Sabrina Ionescu floater is back in a big way for Liberty in 2024

For all intents and purposes and quantitative measurements that delineate a successful WNBA season, Sabrina Ionescu had one in 2023.

She was two years removed from the ankle injury that derailed her rookie season and impacted the start of her second year, too, and in a span of two months, she shattered the 3-point contest record — for both the NBA and WNBA — and then sank her 122nd 3-pointer to break Diana Taurasi’s single-season mark.

The year 2023 was all about Ionescu’s shot from beyond the arc, just as 2022 and 2021 were, too.

New York Liberty guard Sabrina Ionescu has impressed this season. Kamil Krzaczynski-USA TODAY Sports

But there was a reason for that.

In just her third professional game, Ionescu tried to dribble around a defender near mid-court and twisted her left ankle, a Grade 3 sprain that ended her season and forced her to reconstruct her offensive instincts.

Her 3-point rhythm excelled.

Her floater, a strength dating back to her youth, was removed.

“You try and not jump off one foot,” Ionescu told The Post last month, “and so I think it kind of took that out of my game for the last two years.”

This season, the revival of that shot sits at the crux of Ionescu’s 17.2 points per game, which ranks second on the Liberty (7-2) entering their game Saturday against the Sun that doubles as a rematch of last year’s WNBA semifinals and a pivotal Commissioner’s Cup showdown.
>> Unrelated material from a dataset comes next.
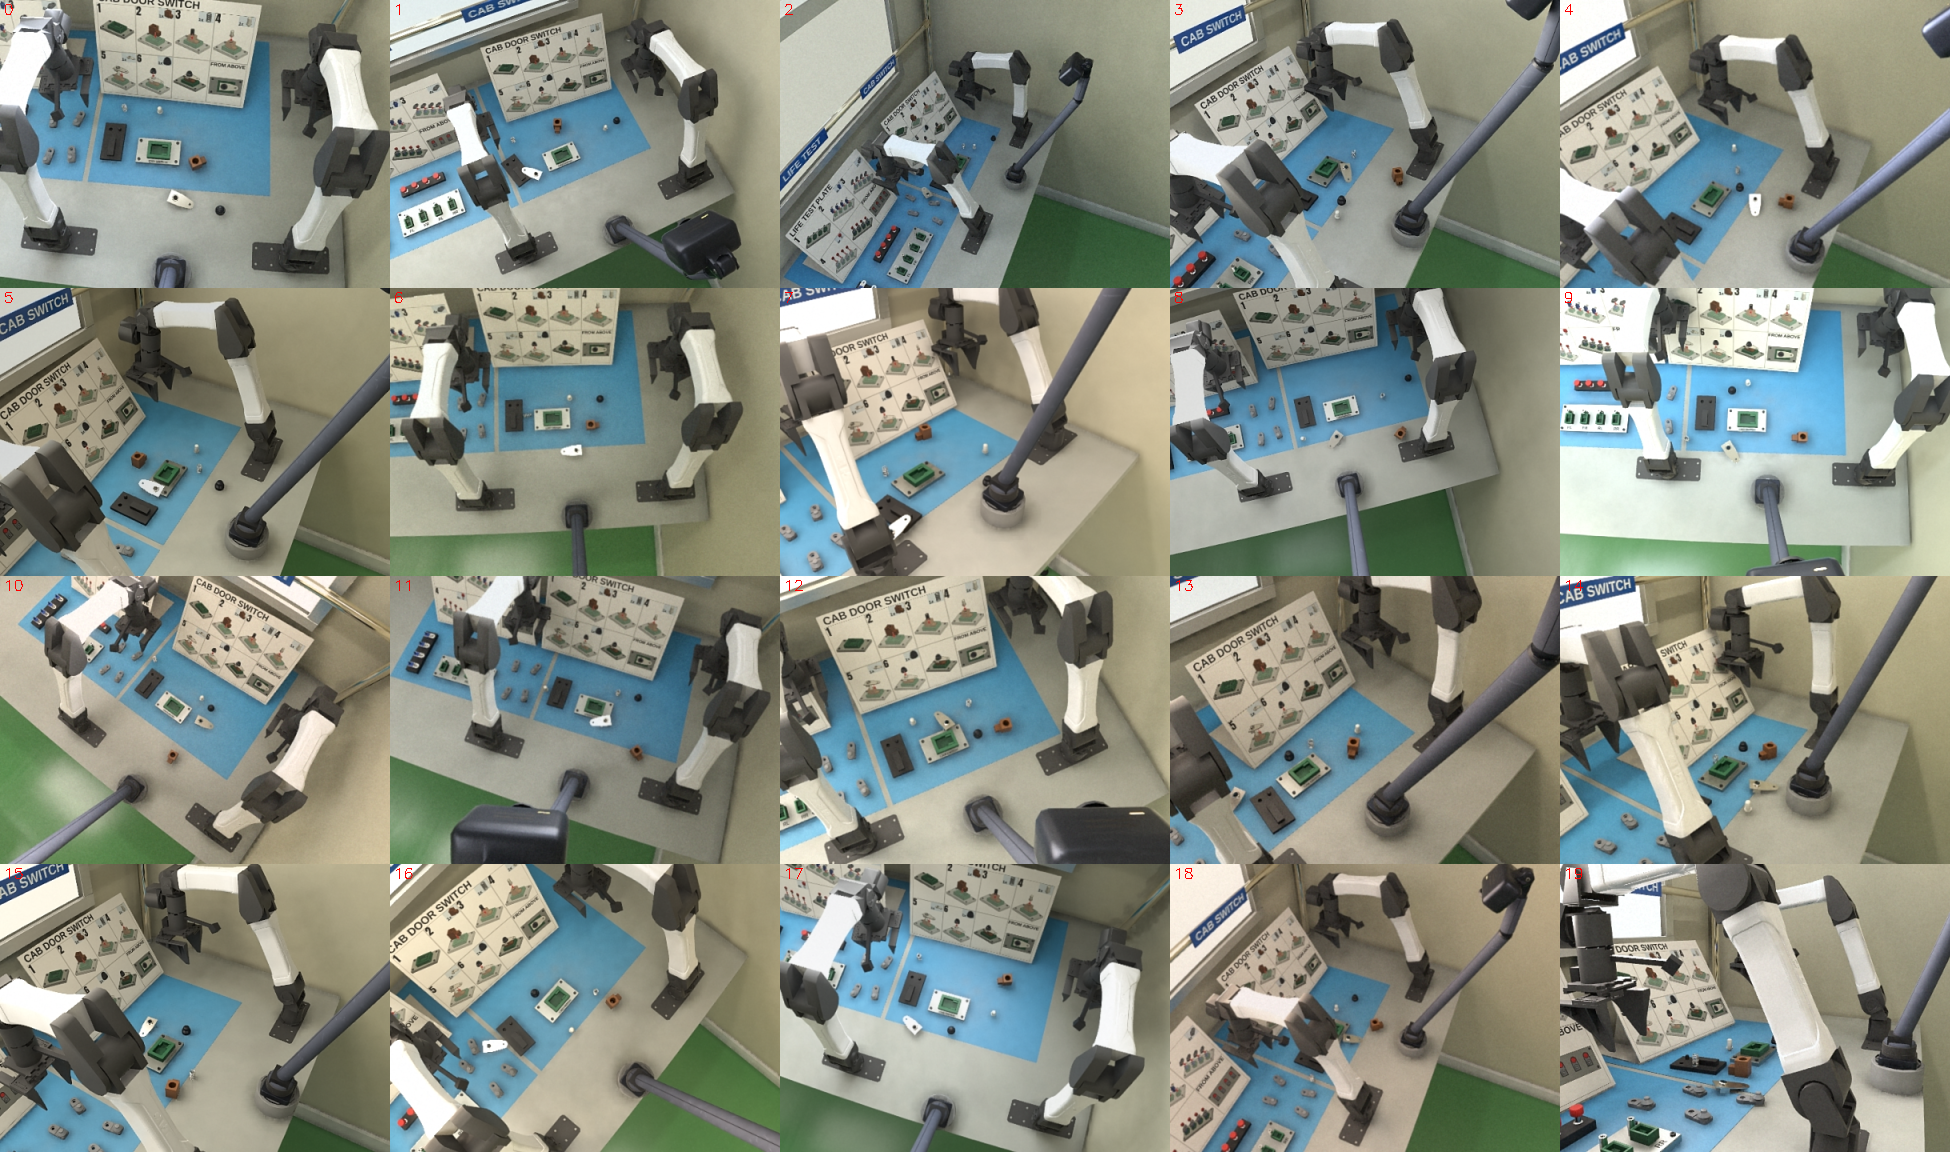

Ionescu is attempting a higher share of shots (22.6 percent of her total attempts) from floater range — shots 3-10 feet from the basket — than she has since her abbreviated rookie season.

Ionescu is attempting more floaters this year. Wendell Cruz-USA TODAY Sports

And she is converting those shots at the highest clip (52.8 percent) since those three games in 2020.

Those numbers are up from 14.3 percent and 40.9 percent, respectively, in 2023.

“It’s tough trying to play and not being able to get into the things that help you succeed and that helped you be the player that you were before,” Ionescu said. “But to be able to have the last two seasons now where I’ve been able to get more comfortable and being healthy, it’s just helped me get back to what I’m comfortable doing.”

The Liberty coaches wanted Ionescu to rely on her floater more, too.

Assistant Olaf Lange stressed that at multiple film sessions last year.

She always possessed that ability — at Oregon, at Miramonte High School, when she played against boys growing up — but just didn’t use it enough.

So Ionescu’s coaches told her to speed up everything, to find a way to finish chances around the basket, and during the offseason, that’s exactly what she worked on in Los Angeles.

She didn’t have to alter her 3-point mechanics.

Ionescu’s 44.8 percent clip from beyond the arc reflected the best of her WNBA career.

Stephen Curry challenged her to a contest during the NBA’s All-Star Game festivities.

Stephen Curry challenged Ionescu to a 3-point challenge. Getty Images

There wasn’t anything to fix.

Instead, Ionescu cycled through 3-point attempts off the dribble, as well as with and without screens, and tried to extend her range — if that was possible.

But really, everything revolved around the floater.

A mid-range jumper takes longer to execute, Ionescu said, and she won’t always have time to drive to the block for an open layup before a forward tries to swat it.

She can rely on the floater off the dribble, and it has been effective in pick-and-roll scenarios.

“It’s something that’s really hard to teach,” Ionescu said, “but I think when you figure it out, it really helps.”

Growing up, Ionescu watched how Curry and Steve Nash implemented the floater.

Ionescu’s, at that stage, was fairly basic — the “right-hand, left-foot floater,” she said — but gradually grew into something with layers of complexity, from lifting off the wrong foot and clutching the ball with both hands to speeding up the process and “figuring out ways to just change the trajectory of it.”

The floater has turned Ionescu into a multi-dimensional player, Lange said.

It complicates defensive game plans for opponents, and when Ionescu becomes a threat to facilitate the Liberty’s offense, elevate for 3s or drive just enough to loft a floater, she can attract three defenders.

It’s the most comfortable, and effective, Ionescu has felt with the floater since her ankle twisted.

Early in the second half of the Liberty’s opener, she curled around a screen, took one dribble and rose for a shot that went in and drew a foul.

Similar instances helped shape her career, Ionescu said, even though they shifted out of the spotlight for a few seasons and took time before returning.

“But now,” Lange said, “it’s a perfect shot.”